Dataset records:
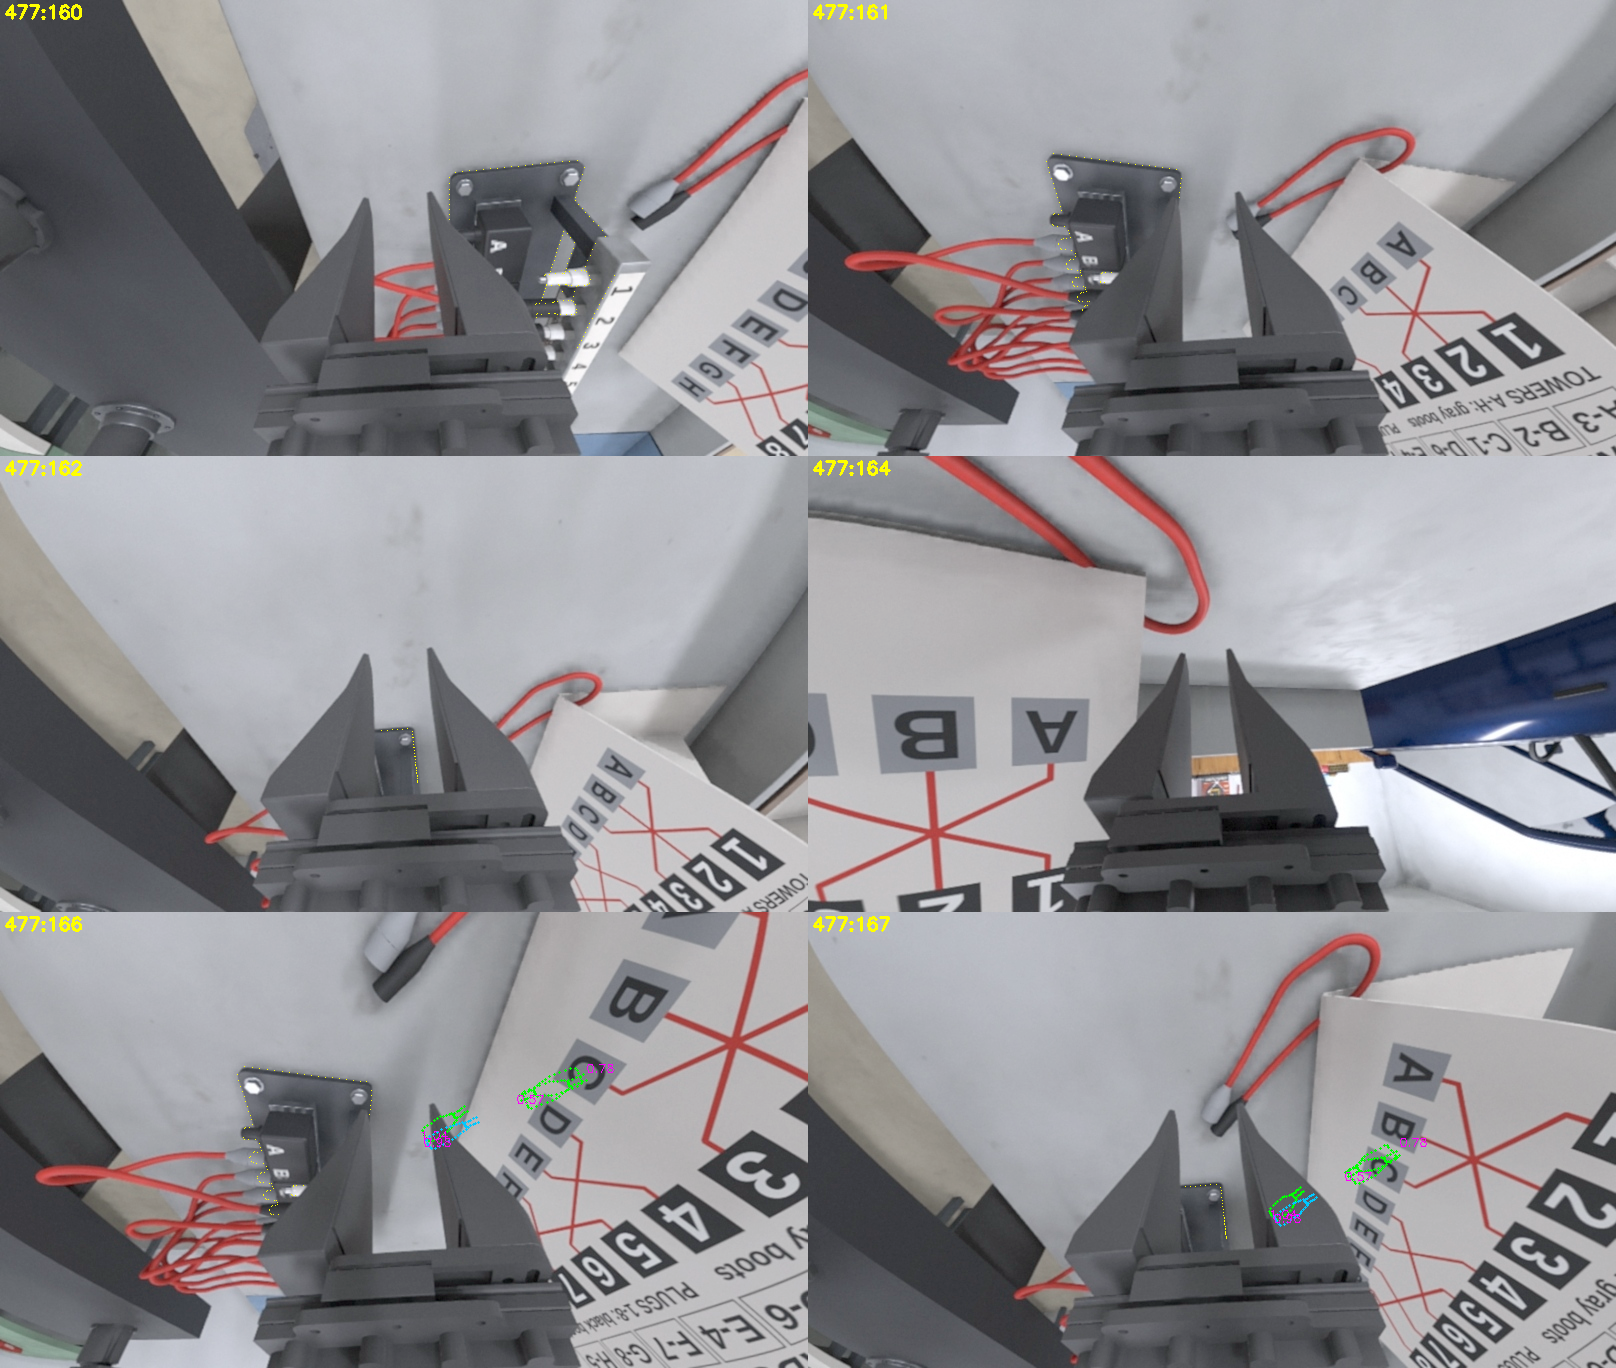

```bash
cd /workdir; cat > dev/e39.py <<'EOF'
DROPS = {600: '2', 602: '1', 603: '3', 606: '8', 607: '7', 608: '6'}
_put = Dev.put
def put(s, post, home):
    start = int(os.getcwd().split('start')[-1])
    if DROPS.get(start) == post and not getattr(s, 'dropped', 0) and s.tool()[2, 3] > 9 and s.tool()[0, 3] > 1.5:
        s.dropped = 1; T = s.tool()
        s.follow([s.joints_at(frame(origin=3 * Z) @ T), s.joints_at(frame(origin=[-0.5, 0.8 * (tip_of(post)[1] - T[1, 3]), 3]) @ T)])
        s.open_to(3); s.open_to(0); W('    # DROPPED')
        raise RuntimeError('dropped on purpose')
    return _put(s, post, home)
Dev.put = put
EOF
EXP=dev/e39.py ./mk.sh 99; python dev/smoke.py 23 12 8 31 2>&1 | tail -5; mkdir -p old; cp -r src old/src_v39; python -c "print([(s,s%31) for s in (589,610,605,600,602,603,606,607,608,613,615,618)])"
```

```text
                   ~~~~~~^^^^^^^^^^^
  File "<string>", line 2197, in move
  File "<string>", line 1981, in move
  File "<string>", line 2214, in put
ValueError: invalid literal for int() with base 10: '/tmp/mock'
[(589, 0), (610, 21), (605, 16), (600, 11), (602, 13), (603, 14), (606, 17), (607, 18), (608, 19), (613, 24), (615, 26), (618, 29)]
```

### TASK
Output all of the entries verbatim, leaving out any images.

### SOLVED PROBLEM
```bash
cd /workdir; cat > dev/e39.py <<'EOF'
DROPS = {600: '2', 602: '1', 603: '3', 606: '8', 607: '7', 608: '6'}
_put = Dev.put
def put(s, post, home):
    start = int(os.getcwd().split('start')[-1])
    if DROPS.get(start) == post and not getattr(s, 'dropped', 0) and s.tool()[2, 3] > 9 and s.tool()[0, 3] > 1.5:
        s.dropped = 1; T = s.tool()
        s.follow([s.joints_at(frame(origin=3 * Z) @ T), s.joints_at(frame(origin=[-0.5, 0.8 * (tip_of(post)[1] - T[1, 3]), 3]) @ T)])
        s.open_to(3); s.open_to(0); W('    # DROPPED')
        raise RuntimeError('dropped on purpose')
    return _put(s, post, home)
Dev.put = put
EOF
EXP=dev/e39.py ./mk.sh 99; python dev/smoke.py 23 12 8 31 2>&1 | tail -5; mkdir -p old; cp -r src old/src_v39; python -c "print([(s,s%31) for s in (589,610,605,600,602,603,606,607,608,613,615,618)])"
```

```text
                   ~~~~~~^^^^^^^^^^^
  File "<string>", line 2197, in move
  File "<string>", line 1981, in move
  File "<string>", line 2214, in put
ValueError: invalid literal for int() with base 10: '/tmp/mock'
[(589, 0), (610, 21), (605, 16), (600, 11), (602, 13), (603, 14), (606, 17), (607, 18), (608, 19), (613, 24), (615, 26), (618, 29)]
```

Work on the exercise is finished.